Le seul truc perverti, c’est l’identité. On sait même pas si les mecs des soucoupes c’est des mecs ou « de la vie ». Si on sublime l’identité, on peut parfaitement vivre dans le communisme le plus intégral, pas plus malheureux que, mettons, des enfants à l’école ou dans n’importe collectivité, et sans évidemment les camps et tutti Berluti…

John Brown dit: 28 octobre 2013 à 19 h 05 min

La question qui mérite réflexion est : comment passe-t-on de l’humanisme authentique des textes théoriques de Marx, Engels et même Lénine, à des entreprises politiques monstrueusement anti-humanistes comme celles du stalinisme, des Khmers rouges ou, aujourd’hui encore du régime de la Corée du Nord ? On a pas mal de réponses, mais il reste à faire.

blogogolemite de la dernière heure dit: 28 octobre 2013 à 19 h 03 min

On compte sur toi pour ça.
mal vu: à croire que t’es payé à la ligne, pour rendre ce blog si ennuyeux , comme l’écrivait un historien des historiens d’une certaine histoire de l’Asie du sud , et dont il connaissait bien la diversité des langues pour ne pas les prendre pour « les langues du paradis »
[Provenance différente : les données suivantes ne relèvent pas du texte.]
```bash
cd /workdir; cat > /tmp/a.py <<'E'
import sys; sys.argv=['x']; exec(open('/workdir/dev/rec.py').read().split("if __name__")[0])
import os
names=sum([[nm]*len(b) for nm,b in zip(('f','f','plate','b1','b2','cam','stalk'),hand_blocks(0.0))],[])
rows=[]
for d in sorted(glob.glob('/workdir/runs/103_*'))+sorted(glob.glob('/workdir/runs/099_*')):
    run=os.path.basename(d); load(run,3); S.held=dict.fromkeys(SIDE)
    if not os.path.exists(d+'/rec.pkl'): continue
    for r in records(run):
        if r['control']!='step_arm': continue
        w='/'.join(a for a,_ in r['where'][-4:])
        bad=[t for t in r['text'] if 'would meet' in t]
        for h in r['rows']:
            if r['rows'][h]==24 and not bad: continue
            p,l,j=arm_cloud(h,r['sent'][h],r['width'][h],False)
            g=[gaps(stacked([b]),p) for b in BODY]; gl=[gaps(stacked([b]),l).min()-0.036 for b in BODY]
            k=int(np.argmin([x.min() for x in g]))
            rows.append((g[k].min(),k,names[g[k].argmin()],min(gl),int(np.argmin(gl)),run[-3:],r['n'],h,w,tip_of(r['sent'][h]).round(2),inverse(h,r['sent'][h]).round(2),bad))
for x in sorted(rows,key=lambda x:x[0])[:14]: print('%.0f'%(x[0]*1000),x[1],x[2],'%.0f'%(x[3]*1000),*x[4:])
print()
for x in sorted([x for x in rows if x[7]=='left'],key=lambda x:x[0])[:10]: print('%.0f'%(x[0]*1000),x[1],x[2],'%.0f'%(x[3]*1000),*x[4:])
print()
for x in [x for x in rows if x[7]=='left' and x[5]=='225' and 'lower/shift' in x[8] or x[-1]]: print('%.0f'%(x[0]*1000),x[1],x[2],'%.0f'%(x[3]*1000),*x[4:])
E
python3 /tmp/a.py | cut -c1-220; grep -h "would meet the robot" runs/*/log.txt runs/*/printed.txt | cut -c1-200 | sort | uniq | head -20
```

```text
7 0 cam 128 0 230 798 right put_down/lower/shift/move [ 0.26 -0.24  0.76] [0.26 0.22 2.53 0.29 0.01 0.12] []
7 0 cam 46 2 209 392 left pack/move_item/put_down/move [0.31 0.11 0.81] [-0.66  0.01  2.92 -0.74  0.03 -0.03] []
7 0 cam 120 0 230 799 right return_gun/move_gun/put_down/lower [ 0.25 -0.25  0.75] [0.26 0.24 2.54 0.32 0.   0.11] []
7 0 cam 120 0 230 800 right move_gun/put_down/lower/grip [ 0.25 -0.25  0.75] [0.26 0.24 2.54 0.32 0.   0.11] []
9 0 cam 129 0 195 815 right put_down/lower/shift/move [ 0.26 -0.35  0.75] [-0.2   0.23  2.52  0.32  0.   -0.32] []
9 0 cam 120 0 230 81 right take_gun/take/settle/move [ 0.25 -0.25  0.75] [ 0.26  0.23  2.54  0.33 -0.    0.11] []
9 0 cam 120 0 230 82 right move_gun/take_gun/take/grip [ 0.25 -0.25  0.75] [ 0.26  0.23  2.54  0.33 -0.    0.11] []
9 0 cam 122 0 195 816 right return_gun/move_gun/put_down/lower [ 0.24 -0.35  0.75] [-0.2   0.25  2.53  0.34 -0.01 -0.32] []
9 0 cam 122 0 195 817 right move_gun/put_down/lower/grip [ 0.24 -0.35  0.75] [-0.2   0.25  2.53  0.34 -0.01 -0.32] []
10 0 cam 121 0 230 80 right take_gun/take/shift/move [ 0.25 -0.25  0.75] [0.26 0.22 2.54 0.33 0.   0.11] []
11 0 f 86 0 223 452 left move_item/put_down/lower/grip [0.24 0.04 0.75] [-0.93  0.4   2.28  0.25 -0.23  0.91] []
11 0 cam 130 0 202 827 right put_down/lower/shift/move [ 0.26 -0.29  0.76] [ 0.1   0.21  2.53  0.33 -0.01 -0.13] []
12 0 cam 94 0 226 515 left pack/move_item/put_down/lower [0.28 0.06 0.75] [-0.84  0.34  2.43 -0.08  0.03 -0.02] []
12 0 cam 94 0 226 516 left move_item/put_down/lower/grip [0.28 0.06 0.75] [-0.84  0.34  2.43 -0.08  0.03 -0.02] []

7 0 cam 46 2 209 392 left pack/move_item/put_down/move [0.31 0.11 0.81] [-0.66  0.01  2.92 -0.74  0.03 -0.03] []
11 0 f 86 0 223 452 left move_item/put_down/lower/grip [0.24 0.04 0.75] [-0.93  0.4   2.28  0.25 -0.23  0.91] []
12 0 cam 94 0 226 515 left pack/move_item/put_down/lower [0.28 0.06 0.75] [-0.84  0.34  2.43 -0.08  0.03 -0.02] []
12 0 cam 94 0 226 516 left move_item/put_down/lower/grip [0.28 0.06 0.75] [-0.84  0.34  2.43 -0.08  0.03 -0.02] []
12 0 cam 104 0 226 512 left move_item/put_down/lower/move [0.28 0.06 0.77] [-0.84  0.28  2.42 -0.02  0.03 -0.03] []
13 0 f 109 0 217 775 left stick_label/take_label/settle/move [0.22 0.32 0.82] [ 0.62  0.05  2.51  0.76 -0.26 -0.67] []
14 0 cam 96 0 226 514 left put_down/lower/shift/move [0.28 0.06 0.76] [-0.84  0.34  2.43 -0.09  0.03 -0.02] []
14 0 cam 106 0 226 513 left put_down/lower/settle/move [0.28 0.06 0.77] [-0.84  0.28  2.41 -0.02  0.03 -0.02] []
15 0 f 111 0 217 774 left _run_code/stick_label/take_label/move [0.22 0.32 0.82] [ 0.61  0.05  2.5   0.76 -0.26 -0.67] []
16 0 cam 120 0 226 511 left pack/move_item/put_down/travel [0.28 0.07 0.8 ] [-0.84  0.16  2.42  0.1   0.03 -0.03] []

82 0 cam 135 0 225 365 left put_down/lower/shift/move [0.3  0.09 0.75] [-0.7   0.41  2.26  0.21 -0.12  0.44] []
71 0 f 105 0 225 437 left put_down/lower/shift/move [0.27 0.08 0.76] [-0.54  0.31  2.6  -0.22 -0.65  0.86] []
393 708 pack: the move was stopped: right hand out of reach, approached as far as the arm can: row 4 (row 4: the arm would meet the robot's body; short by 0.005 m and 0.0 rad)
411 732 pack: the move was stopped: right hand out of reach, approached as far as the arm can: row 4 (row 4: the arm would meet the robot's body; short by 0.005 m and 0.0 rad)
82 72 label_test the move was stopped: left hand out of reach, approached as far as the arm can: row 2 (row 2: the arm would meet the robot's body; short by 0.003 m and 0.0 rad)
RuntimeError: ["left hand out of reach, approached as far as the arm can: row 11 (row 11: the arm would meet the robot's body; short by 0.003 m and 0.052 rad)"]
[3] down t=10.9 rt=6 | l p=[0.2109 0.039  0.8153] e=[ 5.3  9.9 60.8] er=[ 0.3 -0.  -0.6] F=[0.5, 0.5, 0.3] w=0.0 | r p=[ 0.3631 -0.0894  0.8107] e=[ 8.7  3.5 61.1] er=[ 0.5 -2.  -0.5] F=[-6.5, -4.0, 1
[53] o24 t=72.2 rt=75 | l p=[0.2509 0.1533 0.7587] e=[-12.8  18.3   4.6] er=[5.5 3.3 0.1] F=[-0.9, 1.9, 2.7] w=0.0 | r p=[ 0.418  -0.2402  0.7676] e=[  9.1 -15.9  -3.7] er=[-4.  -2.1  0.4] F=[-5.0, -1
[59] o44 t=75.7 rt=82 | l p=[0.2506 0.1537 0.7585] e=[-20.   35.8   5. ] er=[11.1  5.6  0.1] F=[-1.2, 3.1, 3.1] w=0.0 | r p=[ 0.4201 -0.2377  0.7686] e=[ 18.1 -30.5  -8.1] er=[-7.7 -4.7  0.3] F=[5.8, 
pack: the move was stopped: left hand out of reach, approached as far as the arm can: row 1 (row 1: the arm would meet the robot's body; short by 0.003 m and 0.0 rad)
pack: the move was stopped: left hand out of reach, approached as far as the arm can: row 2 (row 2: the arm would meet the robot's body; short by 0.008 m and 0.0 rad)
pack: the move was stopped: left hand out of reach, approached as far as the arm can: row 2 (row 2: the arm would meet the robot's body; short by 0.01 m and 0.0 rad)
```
John Brown dit: 28 octobre 2013 à 19 h 01 min

A lire Patrick Deville dans « Kampuchéa » etc (Leo Bloom)

Voilà des éclaircissements qui, au moins tiennent la route en fournissant un fil conducteur et qui donnent envie de lire Deville. De l’humanisme marxiste-léniniste à l’antihumanisme élaboré par les Khmers rouges, il y a quelques transmutations qui valent la peine d’examiner le contenu de la marmite des sorciers. Mais ce n’est pas à coups d’anathèmes à la JC qu’on fera avancer le schmilblick.